The Difference between positive correlation and inverse correlation
In statistical language, positive correlation is about stating the relationship between two variables moving or changing in the similar way, while an inverse correlation talks about the relationship between two variables moving in different or opposite directions. Inverse correlation is sometimes referred to as negative correlation. There are many instances related to positive correlation that we can relate to in our day-to-day lives. If an employee workers for 25 hours instead of 20 hours, his or her salary will increase accordingly. If the marketing agency spends more on its promotions, it will result in more sales of products and services.
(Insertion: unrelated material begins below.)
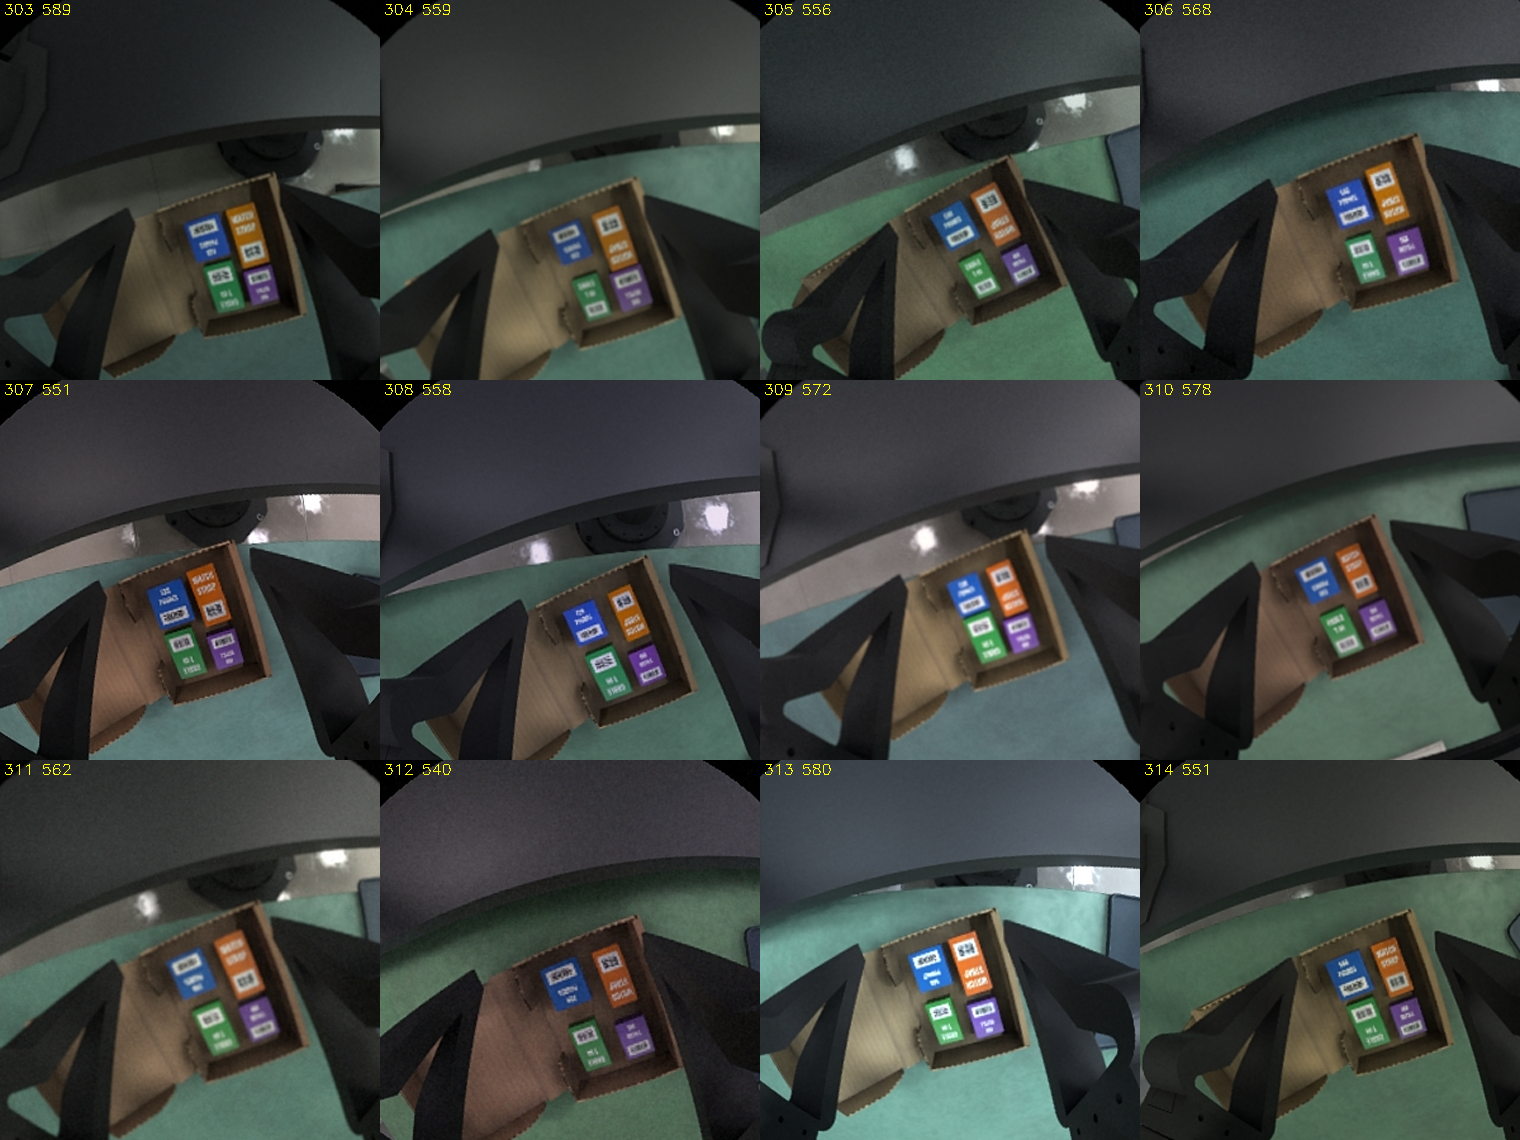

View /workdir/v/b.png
Inverse correlation analyzes two variables that are opposite to each other. For example, a person spending more will see a decline in his or her bank balance, or the more a person drives a car, the less will be its gas mileage. In the financial world, stocks and bonds show inverse correlation. With the increase in stock prices, there will be a fall in the bond market. In case, bond markets outperform when stocks are not performing well. Correlation is not always based on causation. There can be cases when two variables either increase or decrease together, or a variable increases when the other one falls, but it doesnt mean that the rise or fall in one factor is caused by the other factors movement. Such movements in both variables can be because of some other factors like price of commodities, or it can just be a mere coincidence. For example, the gradual increase in the number of internet users and increase in petrol prices doesnt have any specific correlation between them. In this case, it is again a coincidence that there is a rise in online users and petrol prices.